Prof Ahmad Jainuri memilah gerakan Kyai Dahlan menjadi tiga prioritas: pertama, pemberdayaan ekonomi. Kedua, memperbaharui pendidikan. Ketiga, purifikasi agama. Inilah yang membedakan Muhammadiyah dengan gerakan Islam lain.
Yai Dahlan yakin bahwa TBC akan hilang apabila masyarakat diberi pendidikan yang cukup. Oleh karena itu, empat majlis yang awal didirikan adalah: Majlis PKO, Majelis Poestaka, Majelis Pendidikan, dan Majelis Tabligh.
Majlis Tabligh berfungsi juga sebagai humas untuk menyosialisasikan program pembaharuan Muhammadiyah, karenanya tidak hanya seperti yang dipahami oleh kebanyakan warga Muhammadiyah sekarang ini yang menyamakan tabligh sama dengan majlis dakwah.
Mbah Hasyim (Kyai Hasyim Asy’ari) dengan NU pun demikian. Pesantren sebagai pilar gerakan menjadi daya dorong energi terbarukan. Keberpihakan pesantren terhadap umat di lapis bawah sungguh menakjubkan. Pesantren adalah ruh paling mendasar dalam menjaga moderasi Islam—peran mediasi inilah yang sangat urgen.
Surga
Berbeda dengan tipikal dua ulama, Juraij seorang abid ahli ibadah masa Nabi Musa as—jangan tanya lama shalatnya, panjang pula dzikirnya—adalah seorang ahli ibadah yang sangat saleh dan khusyu’. Hingga suatu saat ibunya memanggil, karena air dalam geribanya kosong dan bermaksud meminta Juraij memenuhinya.

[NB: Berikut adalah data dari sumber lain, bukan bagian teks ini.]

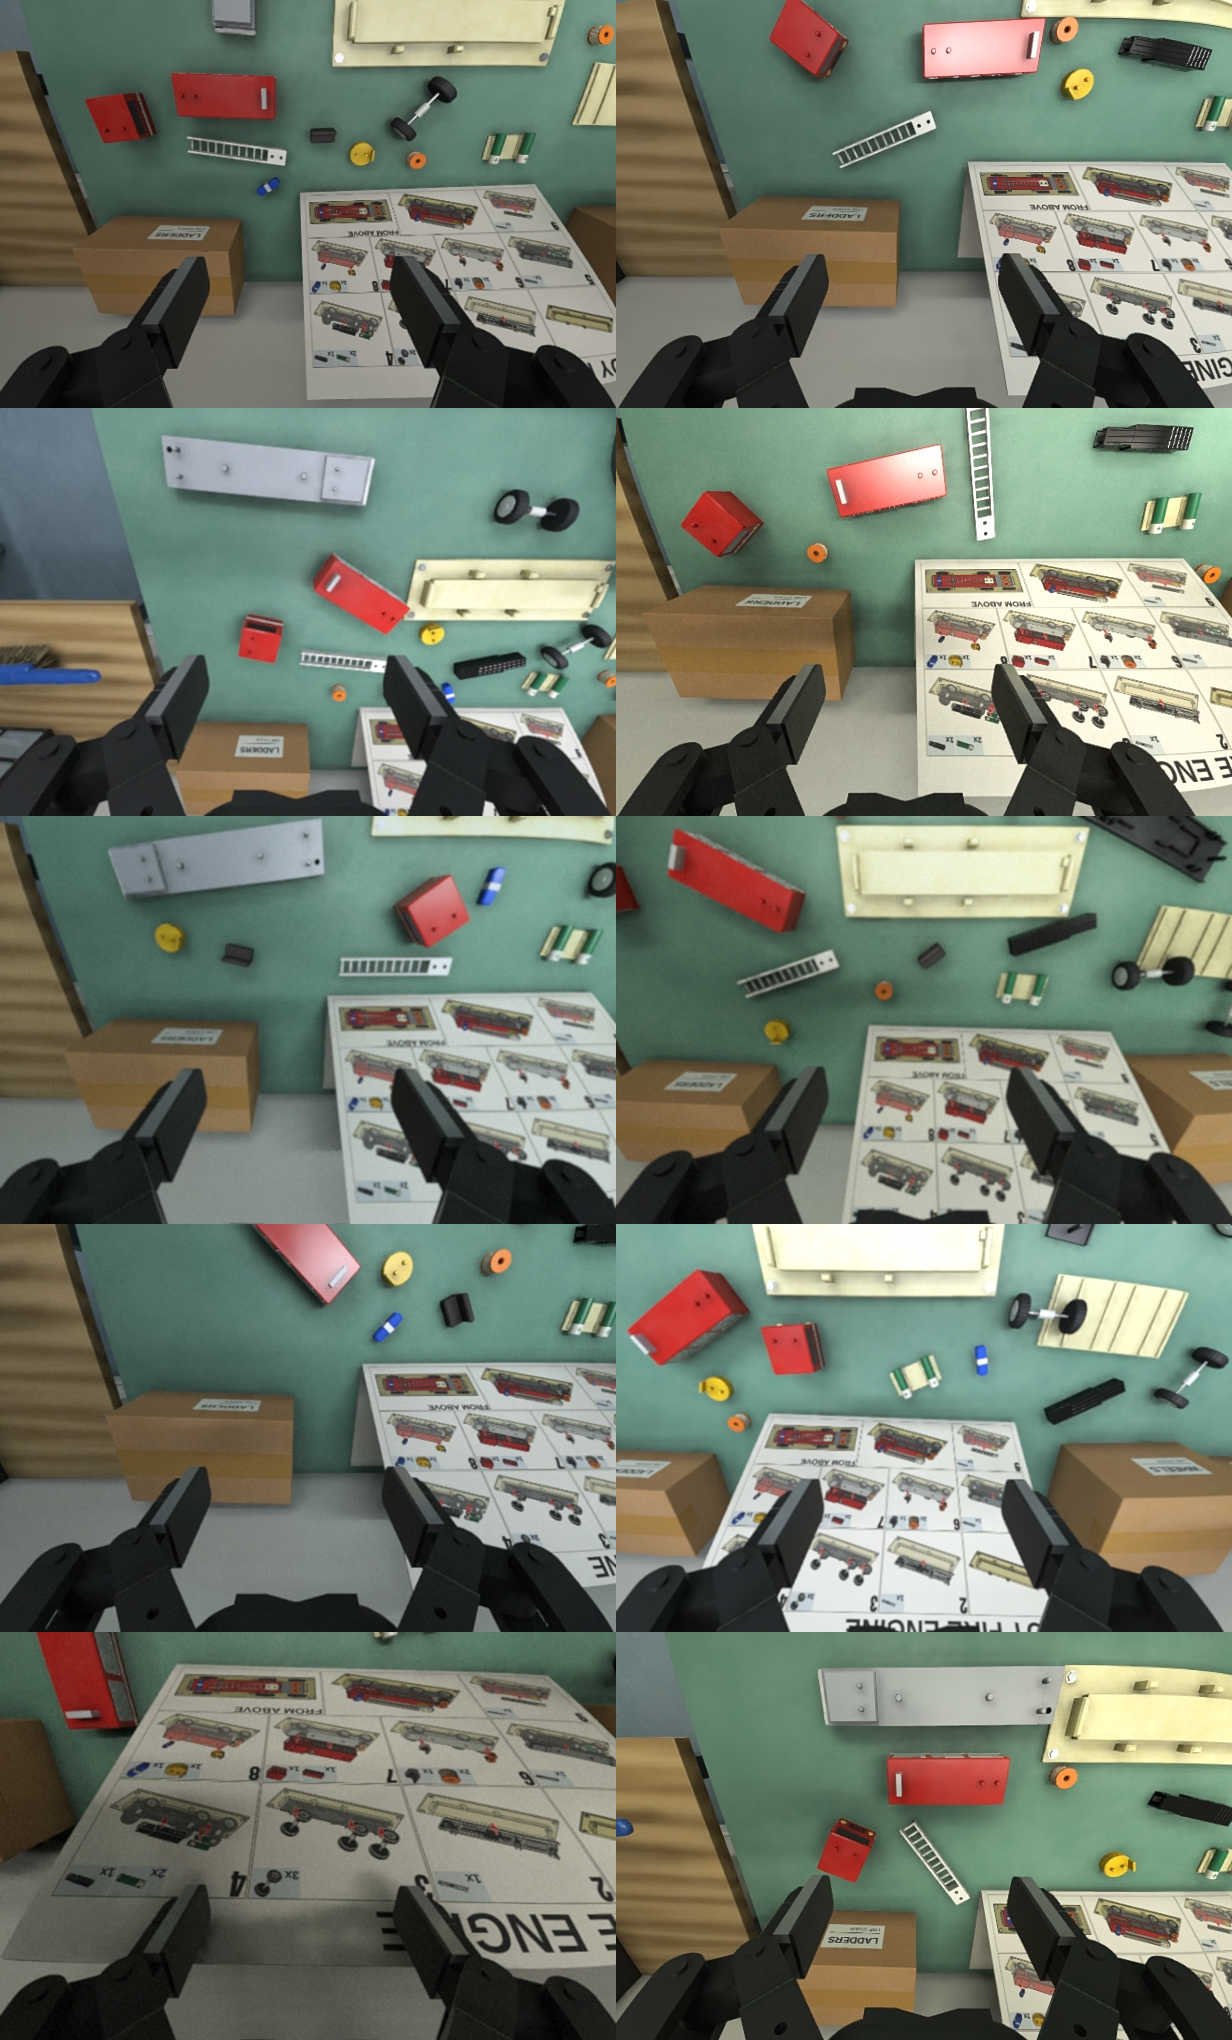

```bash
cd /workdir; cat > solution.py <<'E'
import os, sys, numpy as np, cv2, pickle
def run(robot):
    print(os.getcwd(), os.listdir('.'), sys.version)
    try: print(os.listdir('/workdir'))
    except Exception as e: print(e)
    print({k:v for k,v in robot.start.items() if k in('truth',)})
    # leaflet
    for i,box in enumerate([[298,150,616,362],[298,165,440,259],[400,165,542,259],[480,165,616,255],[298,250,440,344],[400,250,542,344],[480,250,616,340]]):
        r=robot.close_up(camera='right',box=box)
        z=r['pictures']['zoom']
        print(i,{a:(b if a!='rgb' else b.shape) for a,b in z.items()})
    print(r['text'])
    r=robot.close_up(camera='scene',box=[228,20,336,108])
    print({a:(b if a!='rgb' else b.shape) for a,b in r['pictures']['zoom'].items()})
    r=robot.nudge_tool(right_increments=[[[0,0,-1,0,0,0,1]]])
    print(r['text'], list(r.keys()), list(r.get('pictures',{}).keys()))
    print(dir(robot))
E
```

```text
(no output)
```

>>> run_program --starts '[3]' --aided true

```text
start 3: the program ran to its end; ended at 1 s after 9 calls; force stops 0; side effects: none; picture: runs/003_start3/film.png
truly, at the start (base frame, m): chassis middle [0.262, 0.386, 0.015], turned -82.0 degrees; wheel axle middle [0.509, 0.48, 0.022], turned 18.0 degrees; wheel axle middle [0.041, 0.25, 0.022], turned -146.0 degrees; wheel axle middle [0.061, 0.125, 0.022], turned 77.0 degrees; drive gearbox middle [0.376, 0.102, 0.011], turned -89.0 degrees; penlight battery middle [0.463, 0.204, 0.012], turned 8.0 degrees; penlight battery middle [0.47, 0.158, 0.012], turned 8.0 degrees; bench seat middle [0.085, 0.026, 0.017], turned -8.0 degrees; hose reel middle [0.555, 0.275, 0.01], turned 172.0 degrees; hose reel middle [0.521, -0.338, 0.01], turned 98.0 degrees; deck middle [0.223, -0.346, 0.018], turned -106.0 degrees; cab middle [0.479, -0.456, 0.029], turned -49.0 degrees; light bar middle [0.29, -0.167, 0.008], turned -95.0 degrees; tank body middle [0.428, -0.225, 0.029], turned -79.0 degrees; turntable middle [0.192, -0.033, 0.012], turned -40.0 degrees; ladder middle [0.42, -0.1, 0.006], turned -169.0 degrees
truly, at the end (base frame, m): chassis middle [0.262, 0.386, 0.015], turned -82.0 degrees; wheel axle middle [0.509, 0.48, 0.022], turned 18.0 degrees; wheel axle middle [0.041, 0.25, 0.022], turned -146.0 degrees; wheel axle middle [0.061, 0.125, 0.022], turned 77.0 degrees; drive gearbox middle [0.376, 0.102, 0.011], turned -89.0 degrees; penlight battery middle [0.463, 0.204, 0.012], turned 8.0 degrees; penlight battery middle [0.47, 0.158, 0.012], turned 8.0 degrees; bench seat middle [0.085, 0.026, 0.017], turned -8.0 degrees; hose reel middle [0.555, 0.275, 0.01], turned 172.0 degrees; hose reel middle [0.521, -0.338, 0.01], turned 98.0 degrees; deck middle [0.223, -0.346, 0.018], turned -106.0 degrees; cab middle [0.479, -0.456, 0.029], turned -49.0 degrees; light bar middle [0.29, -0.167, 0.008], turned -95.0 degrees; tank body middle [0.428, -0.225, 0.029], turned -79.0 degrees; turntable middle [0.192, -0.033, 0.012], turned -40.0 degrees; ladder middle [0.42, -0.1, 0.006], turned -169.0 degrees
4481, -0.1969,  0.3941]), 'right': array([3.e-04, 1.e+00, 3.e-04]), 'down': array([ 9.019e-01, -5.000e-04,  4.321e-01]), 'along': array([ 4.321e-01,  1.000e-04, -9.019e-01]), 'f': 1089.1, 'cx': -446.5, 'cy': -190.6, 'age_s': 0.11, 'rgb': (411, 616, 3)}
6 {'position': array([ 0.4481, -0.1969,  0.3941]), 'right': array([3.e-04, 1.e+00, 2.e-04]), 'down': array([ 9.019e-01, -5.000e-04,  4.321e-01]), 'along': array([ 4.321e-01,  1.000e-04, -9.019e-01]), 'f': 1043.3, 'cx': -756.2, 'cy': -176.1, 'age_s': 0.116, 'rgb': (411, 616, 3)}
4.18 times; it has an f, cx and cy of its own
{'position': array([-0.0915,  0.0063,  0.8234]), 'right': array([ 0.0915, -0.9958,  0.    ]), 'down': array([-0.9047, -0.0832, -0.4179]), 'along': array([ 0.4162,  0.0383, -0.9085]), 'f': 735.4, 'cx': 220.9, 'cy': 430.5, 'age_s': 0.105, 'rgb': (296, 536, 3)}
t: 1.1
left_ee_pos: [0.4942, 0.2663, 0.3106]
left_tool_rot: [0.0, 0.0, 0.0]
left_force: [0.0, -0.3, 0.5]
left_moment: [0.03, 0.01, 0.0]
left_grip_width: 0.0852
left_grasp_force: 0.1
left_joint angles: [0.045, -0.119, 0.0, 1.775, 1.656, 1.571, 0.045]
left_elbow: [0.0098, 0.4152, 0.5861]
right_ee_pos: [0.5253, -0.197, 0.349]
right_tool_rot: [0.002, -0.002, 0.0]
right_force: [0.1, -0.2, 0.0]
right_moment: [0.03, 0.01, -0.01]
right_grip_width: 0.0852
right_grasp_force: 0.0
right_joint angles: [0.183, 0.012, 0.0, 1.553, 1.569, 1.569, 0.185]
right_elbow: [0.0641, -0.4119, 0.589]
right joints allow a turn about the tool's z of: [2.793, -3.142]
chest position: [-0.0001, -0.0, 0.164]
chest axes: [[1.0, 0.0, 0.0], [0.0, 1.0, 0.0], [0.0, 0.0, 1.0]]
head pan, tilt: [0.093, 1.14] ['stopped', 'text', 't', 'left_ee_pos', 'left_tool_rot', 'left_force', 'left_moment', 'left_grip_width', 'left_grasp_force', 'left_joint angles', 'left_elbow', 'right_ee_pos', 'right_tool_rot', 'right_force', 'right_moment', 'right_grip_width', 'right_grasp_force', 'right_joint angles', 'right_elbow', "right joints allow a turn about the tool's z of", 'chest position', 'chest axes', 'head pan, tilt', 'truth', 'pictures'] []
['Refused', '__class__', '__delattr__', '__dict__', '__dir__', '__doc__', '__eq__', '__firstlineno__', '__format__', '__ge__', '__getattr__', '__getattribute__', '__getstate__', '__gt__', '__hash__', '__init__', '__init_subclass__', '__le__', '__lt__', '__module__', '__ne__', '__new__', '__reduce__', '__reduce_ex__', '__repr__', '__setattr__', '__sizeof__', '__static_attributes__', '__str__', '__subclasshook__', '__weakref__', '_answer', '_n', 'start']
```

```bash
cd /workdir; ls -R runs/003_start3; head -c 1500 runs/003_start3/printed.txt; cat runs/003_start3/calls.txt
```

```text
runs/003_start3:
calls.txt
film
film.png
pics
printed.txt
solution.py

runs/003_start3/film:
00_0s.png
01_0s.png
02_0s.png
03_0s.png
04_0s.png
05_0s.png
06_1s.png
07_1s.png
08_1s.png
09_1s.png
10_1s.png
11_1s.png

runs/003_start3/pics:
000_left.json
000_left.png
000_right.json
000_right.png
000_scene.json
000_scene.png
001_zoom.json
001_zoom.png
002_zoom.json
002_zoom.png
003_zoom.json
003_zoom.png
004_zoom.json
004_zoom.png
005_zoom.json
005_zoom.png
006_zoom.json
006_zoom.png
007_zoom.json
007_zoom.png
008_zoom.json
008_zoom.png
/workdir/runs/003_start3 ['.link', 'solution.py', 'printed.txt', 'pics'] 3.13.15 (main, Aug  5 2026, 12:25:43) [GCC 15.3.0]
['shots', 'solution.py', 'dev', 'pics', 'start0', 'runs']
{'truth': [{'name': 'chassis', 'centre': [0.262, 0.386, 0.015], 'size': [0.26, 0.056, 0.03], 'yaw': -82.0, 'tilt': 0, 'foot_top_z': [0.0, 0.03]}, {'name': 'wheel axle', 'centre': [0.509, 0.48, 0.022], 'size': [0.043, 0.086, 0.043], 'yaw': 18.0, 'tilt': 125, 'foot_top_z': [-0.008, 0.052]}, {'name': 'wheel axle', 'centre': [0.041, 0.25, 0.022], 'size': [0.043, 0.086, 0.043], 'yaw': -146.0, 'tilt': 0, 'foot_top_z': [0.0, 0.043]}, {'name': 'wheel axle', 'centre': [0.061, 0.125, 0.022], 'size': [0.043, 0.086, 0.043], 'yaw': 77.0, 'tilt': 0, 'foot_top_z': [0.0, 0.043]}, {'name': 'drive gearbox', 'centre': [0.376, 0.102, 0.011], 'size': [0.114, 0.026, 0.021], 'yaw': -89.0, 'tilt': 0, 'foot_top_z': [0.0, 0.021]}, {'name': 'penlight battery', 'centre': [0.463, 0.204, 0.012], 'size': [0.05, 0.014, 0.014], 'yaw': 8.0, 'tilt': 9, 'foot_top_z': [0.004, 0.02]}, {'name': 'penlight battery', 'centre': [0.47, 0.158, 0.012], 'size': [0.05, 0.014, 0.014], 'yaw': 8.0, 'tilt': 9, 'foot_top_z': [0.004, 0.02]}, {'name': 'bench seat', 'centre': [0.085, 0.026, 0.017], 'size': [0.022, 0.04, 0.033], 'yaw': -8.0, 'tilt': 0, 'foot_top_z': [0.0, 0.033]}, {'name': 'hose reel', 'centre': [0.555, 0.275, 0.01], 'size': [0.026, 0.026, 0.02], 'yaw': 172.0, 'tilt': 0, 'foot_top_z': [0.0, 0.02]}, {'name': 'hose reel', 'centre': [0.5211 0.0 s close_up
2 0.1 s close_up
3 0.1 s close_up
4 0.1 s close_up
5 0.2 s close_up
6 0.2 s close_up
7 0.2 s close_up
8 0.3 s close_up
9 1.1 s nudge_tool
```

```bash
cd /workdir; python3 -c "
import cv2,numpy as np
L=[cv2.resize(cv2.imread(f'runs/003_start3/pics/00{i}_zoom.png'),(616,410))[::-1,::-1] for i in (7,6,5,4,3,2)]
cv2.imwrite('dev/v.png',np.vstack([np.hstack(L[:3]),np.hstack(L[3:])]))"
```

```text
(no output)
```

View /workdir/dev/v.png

Akan tetapi, Juraij abaikan panggilan ibunya hingga kali yang ketiga, karena shalatnya sungguh melenakan dan membuatnya enggan keluar dari mihrabnya yang harum dan putaran tasbihnya penuh karamah. Bahkan, terhadap ibunya saja Juraij tidak bisa memberi manfaat.
Rasulullah SAW pun bertutur: “Andai Juraij seorang ahli ilmu (ulama) ia akan penuhi panggilan ibunya kemudian ia teruskan shalatnya.” Untuk hal semacam itu, maka Syaikh Hasan Bashri berkata: “Berpikirnya ulama sejenak, lebih baik dibanding ibadahnya seorang abid puluhan tahun.” Sebab abid hanya memikirkan tentang dirinya, sedangkan ulama berusaha keras memberi maslahat bagi dirinya dan umat yang lebih besar. Nabi SAW pun enggan masuk surga sebelum mendapat kepastian dari Jibril as tentang berapa persen umatnya yang bakal masuk surga.
Prinsip ‘sebaik-baik kalian adalah yang paling banyak manfaatnya bagi orang lain’ inilah yang utama. Bukan hanya kesalehan personal yang dibangun. Tepatnya bukan hanya memberi makan orang miskin, tetapi ‘mengajak orang lain’ untuk ikut memberi makan.